As funções motoras começam no estriado (putamen, substância nigra, caudado). Esse impulso nervoso gerado na região estriado vai até o tálamo para ser distribuído principalmente para o córtex motor. O córtex motor recebe e transmite para os neurônios motores da espinha dorsal, que ligam o SNC até o músculo esquelético, que se contrai ou relaxa a depender da via ativada. Com a destruição desses neurônios, há perda da transdução do sinal.
Sintomatologia:
 	Motora – fraqueza muscular progressiva e rápida, atrofia e fasciculações, espasticidade, disartria, disfagia e complicações respiratórias;
 	Sensitiva, cognitiva, oculomotora e autonômica – funções preservadas.

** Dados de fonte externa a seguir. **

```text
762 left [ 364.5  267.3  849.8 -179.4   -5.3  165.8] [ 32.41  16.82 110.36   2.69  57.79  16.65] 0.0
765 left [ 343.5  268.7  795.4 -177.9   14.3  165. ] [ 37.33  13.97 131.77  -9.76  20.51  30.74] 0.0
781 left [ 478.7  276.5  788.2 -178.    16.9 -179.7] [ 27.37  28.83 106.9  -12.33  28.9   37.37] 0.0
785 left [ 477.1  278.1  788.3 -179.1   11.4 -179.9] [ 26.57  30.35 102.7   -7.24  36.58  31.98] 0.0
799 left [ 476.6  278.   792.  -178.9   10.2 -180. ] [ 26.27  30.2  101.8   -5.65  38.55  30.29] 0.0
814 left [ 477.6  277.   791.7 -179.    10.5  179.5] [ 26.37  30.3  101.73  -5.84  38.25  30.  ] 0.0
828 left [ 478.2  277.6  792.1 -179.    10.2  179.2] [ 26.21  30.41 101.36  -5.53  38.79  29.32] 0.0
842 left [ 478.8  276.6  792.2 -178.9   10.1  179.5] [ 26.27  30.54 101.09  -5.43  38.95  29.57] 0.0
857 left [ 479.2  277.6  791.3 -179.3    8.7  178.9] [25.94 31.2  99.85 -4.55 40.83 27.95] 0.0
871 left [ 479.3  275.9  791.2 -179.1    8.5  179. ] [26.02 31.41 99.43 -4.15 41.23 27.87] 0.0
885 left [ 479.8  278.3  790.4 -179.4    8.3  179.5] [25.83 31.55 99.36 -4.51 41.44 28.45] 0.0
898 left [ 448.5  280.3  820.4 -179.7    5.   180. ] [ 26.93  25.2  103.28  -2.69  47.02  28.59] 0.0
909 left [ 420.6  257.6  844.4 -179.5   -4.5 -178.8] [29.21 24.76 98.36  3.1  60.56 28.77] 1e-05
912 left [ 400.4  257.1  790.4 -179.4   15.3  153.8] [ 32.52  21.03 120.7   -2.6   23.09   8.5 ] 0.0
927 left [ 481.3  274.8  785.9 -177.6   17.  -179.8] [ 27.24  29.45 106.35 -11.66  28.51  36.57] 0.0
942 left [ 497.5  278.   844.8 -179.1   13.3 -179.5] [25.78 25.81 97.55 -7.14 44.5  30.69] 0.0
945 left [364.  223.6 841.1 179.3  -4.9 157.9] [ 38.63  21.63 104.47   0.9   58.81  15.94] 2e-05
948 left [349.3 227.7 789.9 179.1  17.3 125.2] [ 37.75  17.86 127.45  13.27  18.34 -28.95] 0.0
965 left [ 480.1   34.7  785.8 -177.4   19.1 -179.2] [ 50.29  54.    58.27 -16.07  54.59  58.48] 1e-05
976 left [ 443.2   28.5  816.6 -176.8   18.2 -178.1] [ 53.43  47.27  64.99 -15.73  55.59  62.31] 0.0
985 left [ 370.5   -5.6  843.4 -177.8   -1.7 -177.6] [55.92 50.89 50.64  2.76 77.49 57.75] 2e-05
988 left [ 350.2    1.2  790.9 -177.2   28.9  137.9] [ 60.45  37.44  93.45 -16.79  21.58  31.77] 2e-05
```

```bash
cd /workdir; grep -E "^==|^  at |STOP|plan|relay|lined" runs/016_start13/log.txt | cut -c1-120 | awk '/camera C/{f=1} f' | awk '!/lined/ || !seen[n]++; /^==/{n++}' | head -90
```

É fatal em virtude das complicações respiratórias (2-3 anos após diagnóstico).
Teorias:
 	Autoimunidade
 	Excitotoxicidade – principalmente pelo glutamato;
 	Toxicidade de radicais livres – mutação na SOD (enzima superóxido dismutase);
 	Infecção viral
Enzima Superóxido Dismutase: é relacionada ao controle dos radicais livres, como peróxidos. Com a mutação, há a produção de nitrotirosina, que causa neurodegeneração.
Tratamento:
Sintomatológico
 	Espasticidade – agonistas do GABA, que aumenta o tônus extensor. Ex: Baclofeno
 	Forma bulbar da ELA – antidepressivos e antisialogogos (inibidores da salivação)
 	Riluzol – medicamento específico, consegue inibir a liberação e ação pós-sináptica do glutamato, retarda a deterioração e reduz a excitotoxicidade.